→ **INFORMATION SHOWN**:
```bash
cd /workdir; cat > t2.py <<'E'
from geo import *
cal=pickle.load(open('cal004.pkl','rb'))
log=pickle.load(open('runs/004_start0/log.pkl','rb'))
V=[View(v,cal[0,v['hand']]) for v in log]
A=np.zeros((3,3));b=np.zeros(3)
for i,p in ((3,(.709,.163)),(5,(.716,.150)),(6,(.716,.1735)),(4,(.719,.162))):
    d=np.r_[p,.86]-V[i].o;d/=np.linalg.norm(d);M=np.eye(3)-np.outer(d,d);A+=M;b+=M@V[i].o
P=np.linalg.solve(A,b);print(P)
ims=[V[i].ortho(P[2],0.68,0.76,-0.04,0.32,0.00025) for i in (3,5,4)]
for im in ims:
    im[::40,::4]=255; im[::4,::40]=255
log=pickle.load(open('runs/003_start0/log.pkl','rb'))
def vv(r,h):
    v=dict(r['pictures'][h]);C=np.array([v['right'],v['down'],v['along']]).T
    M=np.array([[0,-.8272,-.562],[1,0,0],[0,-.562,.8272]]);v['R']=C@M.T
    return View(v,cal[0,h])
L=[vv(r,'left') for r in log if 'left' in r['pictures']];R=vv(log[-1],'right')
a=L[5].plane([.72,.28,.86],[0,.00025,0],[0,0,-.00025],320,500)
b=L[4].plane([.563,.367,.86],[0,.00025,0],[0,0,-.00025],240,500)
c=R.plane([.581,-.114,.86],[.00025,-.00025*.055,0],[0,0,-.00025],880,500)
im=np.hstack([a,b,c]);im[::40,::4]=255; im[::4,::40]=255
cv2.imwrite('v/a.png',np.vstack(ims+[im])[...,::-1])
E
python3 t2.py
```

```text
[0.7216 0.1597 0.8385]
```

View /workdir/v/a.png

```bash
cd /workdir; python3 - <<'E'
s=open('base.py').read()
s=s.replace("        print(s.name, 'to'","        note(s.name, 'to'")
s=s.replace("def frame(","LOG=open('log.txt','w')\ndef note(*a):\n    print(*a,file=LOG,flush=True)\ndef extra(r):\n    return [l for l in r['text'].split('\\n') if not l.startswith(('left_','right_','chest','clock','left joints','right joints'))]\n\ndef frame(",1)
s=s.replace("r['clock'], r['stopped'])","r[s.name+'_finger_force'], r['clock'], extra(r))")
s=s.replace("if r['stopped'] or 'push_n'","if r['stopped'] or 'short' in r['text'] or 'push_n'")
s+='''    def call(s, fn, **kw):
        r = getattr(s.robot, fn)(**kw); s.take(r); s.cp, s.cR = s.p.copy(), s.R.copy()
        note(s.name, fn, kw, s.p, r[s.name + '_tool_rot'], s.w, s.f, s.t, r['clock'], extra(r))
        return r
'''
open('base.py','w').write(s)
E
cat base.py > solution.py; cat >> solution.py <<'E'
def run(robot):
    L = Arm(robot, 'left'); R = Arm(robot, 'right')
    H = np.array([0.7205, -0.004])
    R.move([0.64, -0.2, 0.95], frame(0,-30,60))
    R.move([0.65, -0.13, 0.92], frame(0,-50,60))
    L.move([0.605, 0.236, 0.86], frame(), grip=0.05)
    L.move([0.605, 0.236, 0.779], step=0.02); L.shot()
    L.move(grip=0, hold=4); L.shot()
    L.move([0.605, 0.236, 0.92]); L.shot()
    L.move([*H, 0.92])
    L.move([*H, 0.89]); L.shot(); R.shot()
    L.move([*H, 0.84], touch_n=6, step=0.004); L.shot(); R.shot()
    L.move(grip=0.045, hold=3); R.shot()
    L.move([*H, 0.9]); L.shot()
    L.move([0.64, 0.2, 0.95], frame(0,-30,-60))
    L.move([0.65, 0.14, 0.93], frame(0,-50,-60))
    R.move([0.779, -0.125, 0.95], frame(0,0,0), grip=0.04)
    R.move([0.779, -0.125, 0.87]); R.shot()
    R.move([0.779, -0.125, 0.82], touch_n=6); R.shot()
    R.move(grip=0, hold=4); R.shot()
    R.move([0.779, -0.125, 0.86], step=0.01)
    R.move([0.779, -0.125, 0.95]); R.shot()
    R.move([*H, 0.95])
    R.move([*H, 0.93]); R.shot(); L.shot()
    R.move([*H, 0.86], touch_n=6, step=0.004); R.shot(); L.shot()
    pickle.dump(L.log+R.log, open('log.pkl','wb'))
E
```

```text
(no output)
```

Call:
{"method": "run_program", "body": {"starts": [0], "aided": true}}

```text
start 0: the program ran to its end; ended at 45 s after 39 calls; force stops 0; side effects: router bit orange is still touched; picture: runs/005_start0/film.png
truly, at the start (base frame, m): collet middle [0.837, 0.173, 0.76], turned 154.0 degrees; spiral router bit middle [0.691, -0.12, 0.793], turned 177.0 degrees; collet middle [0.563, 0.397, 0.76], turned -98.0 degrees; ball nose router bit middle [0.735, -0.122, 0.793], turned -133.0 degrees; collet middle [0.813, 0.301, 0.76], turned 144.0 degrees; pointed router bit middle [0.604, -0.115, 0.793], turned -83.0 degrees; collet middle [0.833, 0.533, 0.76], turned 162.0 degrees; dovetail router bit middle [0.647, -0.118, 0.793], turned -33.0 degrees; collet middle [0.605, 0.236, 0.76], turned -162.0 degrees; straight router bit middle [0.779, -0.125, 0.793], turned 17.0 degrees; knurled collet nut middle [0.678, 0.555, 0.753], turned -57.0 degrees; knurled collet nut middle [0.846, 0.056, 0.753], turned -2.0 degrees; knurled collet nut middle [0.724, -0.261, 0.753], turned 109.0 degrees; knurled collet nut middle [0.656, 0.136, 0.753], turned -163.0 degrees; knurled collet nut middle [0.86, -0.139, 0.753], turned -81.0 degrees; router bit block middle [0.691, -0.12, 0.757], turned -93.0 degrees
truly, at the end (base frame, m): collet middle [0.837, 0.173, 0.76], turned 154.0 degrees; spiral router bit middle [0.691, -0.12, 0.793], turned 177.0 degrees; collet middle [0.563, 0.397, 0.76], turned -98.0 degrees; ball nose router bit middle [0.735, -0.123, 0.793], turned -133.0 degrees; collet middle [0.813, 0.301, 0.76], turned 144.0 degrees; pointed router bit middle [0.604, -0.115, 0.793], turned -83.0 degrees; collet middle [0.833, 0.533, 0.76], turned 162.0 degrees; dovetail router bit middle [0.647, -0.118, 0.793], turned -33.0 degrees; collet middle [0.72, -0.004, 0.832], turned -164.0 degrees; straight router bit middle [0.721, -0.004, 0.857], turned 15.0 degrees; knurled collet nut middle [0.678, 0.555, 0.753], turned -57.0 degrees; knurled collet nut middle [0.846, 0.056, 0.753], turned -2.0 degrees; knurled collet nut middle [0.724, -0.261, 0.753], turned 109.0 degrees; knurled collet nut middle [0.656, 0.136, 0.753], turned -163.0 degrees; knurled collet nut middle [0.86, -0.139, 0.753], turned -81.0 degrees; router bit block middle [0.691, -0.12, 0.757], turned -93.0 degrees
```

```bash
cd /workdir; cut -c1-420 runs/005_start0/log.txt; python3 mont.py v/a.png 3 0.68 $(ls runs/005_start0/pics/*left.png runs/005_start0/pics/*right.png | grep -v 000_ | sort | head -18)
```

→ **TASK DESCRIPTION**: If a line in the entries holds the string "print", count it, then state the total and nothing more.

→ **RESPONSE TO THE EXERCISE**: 3